Arkansas Democrat-Gazette

Weighty matters within the gym

- KAREN MARTIN Karen Martin is senior editor of Perspectiv­e. kmartin@adgnewsroo­m.com

“Where have you been?” asked a caller the other day. He wondered why he hadn’t been seeing my column in Perspectiv­e for several weeks.

I thought for a moment—hey, you try to recall how you spent yesterday, let alone the last few weeks—then explained that the recent arrival of Savannah into the household (requiring multiple daily walks and dog-park romps), a complicate­d layering of work responsibi­lities because of the resignatio­n of a treasured co-worker, the challenges of an extended family dedicated to drama, and the need to sort out new bike routes after the devastatin­g March 31 tornado that tore up Burns Park, Riverdale, and other familiar paths along the Arkansas River Trail, take up a lot of time.

I skipped over another commitment that’s nearing the level of obsession: Spending nearly two hours every morning in the gym. It’s a place where order reigns as I swim in its spotless lap pool for an hour, move into the well-equipped weight room for a 45-minute session, and attend classes such as yoga and cardio kickboxing (Zumba is fun, but demands more coordinati­on than I can provide).

Tidying up is pleasant in a spacious, well-lit locker room with super-hot showers and a cleanlines­s level that exceeds that of my house.

And unlike my residentia­l neighborho­od, it’s close to Target, Kroger and Walmart, so I can take care of grocery shopping on my way downtown to the newsroom.

Still, as with all gathering places, gyms offer unique opportunit­ies to observe human behavior. Among those I can do without: Several ladies who exercise in the pool conduct loud conversati­ons while walking the length of the lanes. Since I’m wearing a swim cap that covers my ears, their words are muffled, but the noise level distorts my serenity.

Some swimmers bring along a lot of gear such as fins, pull buoys, kickboards, snorkels, and hand paddles; one woman sets up an iPad at the side of the pool and uses it to go through a water aerobics workout, complete with blasting K-pop in the 120- to 128-beat-per-minute range. It’s none of my business, but basic swimming seems like a good enough workout; using that gear takes organizati­on and concentrat­ion, which interrupts the mind-freeing opporunity to meditate while gliding from end to end.

The weight room is a breeding ground for practition­ers of B.F. Skinner’s theory of intermitte­nt reinforcem­ent— the delivery of a reward at irregular intervals. Random success encourages developmen­t of curious workout patterns, made more obtuse when the pracitione­r is wearing headphones and moving to a beat nobody else can hear.

There’s a guy on the weight floor who sings along with what he’s hearing in his headphones, but not consistent­ly. He simply squawks out an occasional phrase, which was disconcert­ing until I got used to hearing it. Better than grunters, though.

People who sit on weight machines and text are annoying.
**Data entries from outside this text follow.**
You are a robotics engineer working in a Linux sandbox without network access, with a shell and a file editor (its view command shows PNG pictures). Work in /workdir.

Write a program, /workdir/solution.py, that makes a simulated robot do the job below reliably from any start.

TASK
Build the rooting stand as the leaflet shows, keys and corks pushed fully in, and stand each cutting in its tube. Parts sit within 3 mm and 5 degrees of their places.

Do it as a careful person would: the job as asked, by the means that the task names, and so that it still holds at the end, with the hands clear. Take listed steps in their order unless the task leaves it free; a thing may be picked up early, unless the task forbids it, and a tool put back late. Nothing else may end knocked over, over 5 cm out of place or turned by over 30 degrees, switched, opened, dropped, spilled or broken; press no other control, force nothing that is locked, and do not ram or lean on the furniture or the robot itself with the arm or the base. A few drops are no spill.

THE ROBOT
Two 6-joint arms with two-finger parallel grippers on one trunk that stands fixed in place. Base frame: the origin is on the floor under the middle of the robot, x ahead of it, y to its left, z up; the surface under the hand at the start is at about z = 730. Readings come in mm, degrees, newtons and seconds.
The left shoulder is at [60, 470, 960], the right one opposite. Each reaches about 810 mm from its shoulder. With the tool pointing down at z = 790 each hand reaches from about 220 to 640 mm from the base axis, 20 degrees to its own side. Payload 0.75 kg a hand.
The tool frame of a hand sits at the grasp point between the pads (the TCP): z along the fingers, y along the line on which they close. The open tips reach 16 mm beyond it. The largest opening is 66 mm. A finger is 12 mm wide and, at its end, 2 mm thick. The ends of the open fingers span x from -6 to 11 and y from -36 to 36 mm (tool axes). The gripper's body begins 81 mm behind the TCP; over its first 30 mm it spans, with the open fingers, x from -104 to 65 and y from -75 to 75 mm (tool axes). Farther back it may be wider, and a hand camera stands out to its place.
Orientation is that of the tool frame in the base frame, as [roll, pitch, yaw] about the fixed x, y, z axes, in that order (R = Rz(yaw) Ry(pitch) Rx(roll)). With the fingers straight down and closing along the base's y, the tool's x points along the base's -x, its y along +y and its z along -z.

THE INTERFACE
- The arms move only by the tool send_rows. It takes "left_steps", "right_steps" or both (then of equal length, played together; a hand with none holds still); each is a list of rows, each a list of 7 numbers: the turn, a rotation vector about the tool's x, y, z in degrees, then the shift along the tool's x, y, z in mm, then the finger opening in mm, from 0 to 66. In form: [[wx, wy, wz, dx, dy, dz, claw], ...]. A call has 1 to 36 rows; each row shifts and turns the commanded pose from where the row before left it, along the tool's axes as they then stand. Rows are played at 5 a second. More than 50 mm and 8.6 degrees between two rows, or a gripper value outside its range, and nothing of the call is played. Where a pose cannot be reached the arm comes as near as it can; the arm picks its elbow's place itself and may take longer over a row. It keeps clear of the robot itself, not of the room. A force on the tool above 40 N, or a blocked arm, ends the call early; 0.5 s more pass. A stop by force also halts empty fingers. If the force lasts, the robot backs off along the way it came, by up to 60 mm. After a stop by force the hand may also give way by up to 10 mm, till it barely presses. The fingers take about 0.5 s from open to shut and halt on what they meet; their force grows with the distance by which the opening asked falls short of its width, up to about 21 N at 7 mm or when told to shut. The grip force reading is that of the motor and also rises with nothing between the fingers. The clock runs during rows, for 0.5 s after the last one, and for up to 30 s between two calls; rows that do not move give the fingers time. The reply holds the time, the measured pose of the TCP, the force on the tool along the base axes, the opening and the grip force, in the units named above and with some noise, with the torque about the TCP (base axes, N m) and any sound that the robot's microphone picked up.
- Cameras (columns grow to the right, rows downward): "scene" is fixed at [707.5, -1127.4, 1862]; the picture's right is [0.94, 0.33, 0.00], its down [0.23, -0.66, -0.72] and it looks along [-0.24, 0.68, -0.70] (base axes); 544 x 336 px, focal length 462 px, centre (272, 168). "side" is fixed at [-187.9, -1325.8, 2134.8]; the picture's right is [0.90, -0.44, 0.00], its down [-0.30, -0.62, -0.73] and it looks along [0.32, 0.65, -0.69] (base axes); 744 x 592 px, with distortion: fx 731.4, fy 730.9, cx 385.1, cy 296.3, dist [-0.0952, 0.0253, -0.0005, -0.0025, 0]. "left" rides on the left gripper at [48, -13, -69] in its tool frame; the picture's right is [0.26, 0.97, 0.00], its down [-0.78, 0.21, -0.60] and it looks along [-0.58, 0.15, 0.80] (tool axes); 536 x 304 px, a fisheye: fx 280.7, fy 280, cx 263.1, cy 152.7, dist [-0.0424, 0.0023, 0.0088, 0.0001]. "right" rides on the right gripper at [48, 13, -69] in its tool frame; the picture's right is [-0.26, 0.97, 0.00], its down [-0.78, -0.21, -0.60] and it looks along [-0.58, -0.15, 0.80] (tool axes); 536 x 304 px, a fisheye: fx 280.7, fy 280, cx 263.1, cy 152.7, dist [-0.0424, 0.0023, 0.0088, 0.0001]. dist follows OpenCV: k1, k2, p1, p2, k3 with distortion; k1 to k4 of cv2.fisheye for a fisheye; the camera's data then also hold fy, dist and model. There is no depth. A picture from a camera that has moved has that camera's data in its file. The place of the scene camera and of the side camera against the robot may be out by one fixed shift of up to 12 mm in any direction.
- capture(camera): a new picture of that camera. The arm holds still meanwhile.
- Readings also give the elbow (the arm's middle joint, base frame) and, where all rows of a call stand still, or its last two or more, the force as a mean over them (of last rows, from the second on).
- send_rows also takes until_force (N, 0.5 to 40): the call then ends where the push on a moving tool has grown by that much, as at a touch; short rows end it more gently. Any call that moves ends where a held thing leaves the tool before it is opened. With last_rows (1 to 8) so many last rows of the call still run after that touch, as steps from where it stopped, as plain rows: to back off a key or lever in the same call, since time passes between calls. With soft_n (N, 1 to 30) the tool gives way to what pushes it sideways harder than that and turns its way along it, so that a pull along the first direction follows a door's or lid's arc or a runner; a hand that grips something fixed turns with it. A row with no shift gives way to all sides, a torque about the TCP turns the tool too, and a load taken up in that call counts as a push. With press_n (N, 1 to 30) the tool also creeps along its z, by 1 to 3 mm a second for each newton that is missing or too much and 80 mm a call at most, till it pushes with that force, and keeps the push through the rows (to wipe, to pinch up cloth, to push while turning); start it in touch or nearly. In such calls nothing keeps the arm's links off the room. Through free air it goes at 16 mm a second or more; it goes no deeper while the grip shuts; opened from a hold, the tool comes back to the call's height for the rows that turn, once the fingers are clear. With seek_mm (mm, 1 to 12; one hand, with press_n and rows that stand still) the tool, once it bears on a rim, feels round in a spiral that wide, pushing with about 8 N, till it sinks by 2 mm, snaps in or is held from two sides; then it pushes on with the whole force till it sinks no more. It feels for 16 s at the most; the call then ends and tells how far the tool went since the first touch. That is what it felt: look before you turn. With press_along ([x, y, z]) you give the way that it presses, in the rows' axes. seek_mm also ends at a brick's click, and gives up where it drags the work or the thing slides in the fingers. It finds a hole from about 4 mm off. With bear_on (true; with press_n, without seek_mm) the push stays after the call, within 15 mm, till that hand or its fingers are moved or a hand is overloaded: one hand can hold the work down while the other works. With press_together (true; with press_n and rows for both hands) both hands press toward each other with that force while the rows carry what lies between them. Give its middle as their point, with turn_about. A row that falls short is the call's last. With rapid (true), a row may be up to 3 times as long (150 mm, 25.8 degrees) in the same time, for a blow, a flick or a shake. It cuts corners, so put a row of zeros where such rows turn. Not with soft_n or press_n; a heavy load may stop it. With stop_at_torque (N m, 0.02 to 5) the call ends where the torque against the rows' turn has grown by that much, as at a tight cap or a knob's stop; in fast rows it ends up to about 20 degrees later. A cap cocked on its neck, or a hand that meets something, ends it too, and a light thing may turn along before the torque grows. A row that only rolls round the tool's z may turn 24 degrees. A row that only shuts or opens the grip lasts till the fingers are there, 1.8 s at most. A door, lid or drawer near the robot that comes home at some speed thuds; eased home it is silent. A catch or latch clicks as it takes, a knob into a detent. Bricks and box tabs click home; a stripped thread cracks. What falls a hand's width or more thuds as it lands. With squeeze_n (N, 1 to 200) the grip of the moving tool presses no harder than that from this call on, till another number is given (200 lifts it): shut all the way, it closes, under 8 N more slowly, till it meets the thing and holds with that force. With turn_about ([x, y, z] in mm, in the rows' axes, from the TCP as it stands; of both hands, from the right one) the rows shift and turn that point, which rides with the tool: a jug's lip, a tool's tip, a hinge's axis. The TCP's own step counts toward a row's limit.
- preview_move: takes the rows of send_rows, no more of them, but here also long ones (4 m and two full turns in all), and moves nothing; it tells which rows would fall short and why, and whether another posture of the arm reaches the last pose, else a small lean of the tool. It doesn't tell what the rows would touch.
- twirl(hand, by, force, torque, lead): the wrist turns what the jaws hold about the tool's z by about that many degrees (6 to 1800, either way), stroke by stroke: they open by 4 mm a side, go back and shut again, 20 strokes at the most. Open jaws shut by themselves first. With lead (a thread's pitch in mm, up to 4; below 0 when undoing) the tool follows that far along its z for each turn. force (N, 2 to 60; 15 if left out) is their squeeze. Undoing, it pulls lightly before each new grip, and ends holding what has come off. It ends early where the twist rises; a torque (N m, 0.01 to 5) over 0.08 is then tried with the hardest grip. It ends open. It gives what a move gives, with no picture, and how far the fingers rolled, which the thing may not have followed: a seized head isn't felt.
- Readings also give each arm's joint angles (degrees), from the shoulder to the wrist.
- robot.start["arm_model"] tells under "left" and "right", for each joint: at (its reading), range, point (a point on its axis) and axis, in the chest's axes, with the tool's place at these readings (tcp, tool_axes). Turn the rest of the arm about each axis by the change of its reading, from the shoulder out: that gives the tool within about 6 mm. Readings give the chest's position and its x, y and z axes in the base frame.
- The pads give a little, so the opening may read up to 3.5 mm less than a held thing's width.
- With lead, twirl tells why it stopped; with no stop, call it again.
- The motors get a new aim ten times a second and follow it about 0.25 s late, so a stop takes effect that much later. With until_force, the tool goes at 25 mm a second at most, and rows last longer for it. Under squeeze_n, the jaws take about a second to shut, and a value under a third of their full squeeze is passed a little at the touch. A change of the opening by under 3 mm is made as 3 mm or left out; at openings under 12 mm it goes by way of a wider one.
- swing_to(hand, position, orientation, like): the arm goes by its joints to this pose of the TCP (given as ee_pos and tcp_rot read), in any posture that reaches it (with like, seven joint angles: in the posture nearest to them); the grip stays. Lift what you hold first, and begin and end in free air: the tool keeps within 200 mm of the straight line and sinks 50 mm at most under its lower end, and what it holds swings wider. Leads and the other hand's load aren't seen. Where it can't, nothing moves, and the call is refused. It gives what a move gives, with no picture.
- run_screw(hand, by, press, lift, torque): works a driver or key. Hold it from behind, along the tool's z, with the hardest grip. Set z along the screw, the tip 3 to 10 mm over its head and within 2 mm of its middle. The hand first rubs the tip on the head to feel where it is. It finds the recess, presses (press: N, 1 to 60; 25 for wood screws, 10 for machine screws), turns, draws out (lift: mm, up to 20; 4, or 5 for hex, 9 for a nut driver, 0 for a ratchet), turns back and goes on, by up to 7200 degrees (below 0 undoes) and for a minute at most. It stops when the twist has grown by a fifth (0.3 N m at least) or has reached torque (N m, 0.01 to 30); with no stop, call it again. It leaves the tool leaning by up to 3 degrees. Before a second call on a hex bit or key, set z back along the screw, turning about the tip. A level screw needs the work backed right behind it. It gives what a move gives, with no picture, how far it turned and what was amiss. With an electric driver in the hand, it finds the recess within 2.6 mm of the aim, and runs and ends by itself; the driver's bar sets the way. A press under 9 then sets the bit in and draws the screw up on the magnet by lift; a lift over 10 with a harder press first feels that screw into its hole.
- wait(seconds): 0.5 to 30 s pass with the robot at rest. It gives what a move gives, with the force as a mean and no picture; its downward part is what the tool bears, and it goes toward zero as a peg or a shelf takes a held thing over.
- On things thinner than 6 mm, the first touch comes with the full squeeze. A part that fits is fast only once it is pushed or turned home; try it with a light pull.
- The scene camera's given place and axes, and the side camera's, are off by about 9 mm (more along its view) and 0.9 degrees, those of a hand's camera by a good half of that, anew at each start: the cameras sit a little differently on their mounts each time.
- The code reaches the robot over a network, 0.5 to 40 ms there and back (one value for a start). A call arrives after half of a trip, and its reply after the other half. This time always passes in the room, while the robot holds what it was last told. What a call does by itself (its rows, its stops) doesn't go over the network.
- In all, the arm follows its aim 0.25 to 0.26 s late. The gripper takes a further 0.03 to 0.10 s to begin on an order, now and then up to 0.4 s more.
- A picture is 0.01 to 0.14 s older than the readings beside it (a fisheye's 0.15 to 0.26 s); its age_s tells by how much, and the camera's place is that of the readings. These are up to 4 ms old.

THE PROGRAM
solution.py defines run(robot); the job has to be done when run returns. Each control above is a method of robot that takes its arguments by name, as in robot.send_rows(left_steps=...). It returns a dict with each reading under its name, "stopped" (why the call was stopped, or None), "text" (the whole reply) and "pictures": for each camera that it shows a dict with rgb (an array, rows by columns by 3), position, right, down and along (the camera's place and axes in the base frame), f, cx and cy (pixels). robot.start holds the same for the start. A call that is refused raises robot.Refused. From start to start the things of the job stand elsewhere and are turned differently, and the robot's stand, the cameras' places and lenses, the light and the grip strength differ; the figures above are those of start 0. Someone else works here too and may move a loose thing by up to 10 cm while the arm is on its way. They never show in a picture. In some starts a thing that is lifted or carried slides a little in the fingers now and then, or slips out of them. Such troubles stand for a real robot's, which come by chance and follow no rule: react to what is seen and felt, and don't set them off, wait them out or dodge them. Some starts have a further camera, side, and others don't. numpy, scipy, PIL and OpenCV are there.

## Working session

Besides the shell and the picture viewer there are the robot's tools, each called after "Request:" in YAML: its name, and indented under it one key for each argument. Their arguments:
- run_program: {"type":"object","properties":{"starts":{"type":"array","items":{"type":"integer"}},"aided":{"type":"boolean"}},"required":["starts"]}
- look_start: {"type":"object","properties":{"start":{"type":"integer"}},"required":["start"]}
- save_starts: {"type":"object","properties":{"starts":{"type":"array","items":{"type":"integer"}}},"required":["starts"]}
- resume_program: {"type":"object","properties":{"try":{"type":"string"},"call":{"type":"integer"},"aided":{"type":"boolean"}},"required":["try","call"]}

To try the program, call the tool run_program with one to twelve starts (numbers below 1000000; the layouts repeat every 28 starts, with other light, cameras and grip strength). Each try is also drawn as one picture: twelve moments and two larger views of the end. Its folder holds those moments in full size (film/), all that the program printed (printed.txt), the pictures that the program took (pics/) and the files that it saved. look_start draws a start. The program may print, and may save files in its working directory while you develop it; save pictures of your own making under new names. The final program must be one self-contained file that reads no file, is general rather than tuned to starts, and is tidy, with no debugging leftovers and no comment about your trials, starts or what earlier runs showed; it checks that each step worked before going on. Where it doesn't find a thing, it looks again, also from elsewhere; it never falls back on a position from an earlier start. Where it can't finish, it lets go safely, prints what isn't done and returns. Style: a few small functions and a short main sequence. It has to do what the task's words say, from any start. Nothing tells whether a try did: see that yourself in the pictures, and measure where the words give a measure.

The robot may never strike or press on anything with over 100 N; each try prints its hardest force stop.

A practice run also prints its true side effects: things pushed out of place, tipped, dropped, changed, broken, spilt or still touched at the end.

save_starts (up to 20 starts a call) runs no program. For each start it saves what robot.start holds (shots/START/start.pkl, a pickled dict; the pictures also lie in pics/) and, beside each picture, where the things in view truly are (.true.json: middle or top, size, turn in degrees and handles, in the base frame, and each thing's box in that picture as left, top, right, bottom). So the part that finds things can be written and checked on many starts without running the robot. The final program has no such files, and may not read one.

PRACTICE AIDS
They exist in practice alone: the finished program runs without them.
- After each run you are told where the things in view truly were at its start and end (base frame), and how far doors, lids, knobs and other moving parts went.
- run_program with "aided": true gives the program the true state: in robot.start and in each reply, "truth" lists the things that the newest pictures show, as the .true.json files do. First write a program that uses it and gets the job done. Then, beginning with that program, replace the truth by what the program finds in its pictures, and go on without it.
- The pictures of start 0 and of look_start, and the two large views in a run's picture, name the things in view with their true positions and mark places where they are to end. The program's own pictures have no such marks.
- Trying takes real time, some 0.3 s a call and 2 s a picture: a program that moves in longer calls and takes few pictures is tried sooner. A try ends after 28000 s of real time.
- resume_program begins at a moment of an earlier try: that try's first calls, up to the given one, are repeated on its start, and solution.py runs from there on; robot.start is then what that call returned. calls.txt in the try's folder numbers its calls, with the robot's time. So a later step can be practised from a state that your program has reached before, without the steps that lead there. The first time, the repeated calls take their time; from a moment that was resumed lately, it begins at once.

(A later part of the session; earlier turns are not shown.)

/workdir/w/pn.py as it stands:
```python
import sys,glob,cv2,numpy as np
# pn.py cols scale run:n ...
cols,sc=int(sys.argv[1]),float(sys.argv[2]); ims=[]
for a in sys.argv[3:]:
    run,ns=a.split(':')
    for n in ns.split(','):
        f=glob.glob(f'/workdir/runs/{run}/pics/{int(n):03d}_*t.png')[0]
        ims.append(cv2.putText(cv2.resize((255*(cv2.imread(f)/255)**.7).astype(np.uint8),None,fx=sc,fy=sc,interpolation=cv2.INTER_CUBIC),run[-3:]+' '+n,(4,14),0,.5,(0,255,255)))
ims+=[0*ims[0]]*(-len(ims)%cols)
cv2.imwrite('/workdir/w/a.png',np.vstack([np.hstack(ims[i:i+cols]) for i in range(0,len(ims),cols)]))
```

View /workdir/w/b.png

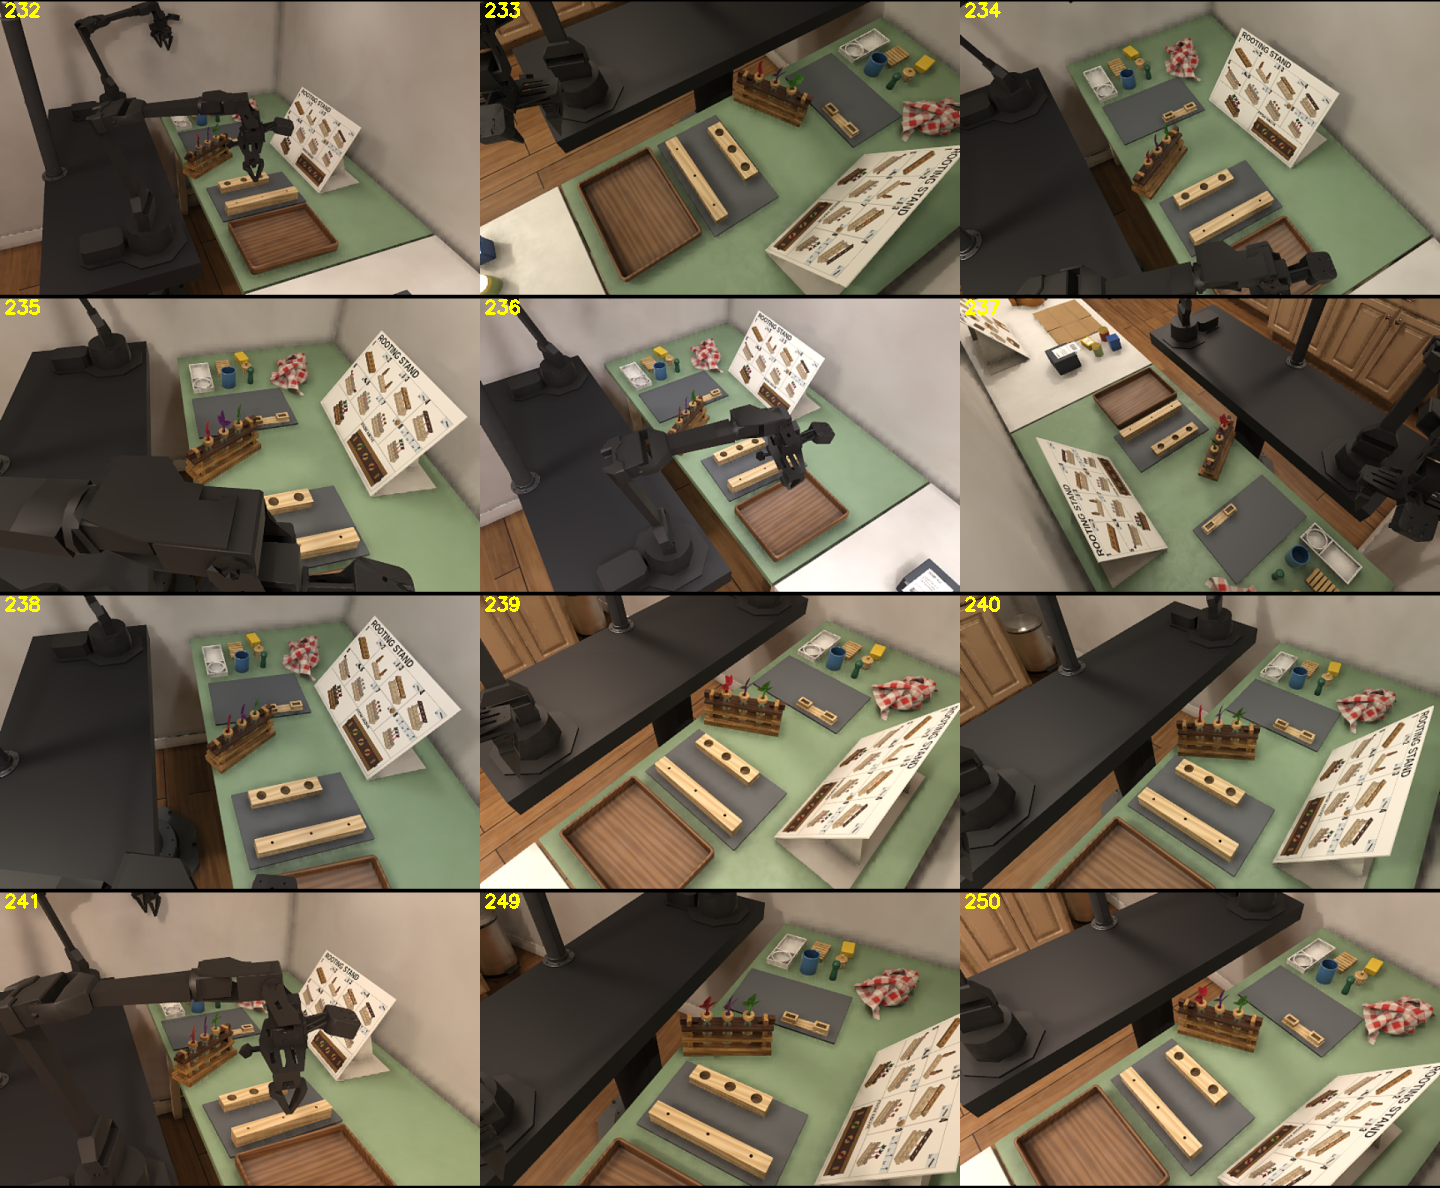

Even worse are those who are wandering around talking on their Bluetooth earbuds while randomly making eye contact with others, who then believe they’re being spoken to.

Dropping weights is startling. If you can lift it, you should be able to put it down.

Hogging equipment by leaving a backpack or a towel on a seat is greedy. I saw this recently as a young woman, weary of waiting to use a leg extension machine, moved a backpack that was left on the seat by a guy lifting barbells elsewhere. He returned and said to her, “Hey, can I work in one more set here?” She said, “You’re way over there,” indicating a space across the room. “Yeah, but I was using this.” She leveled her gaze at him and coolly said, “I’m using it now.”

Then there are people who don’t bother to rerack dumbbells (no wonder I can’t find those 25-pound weights), instruct others on how to use equipment without being asked, and cluster with pals around a particular weight apparatus to exchange witticisms.

And it’s inevitable that although there is only one other person using the weight machines, he/she is using the one you want to use.

These aren’t deal-breakers. Among behaviors that keep me coming back: The friendly greeting I get from the ultra-fit guy at the front desk when I arrive in the morning, along with his advice on times the pool is likely to be empty. Exuberant shouts of encouragem­ent from the vigorous woman who leads an aggressive cycling class on Saturday mornings.

People who conscienti­ously wipe down each piece of equipment after use. My deceptivel­y delicate-looking kickboxing instructor who greets regulars by name and says, “good to see you” before cranking up the side kicks and upper cuts. A yoga instructor who sometimes mixes up left and right, and has the grace to laugh about it. The guy that holds the door open for me when I’m coming in or going out.

That’s where I’ve been lately. And continue to be.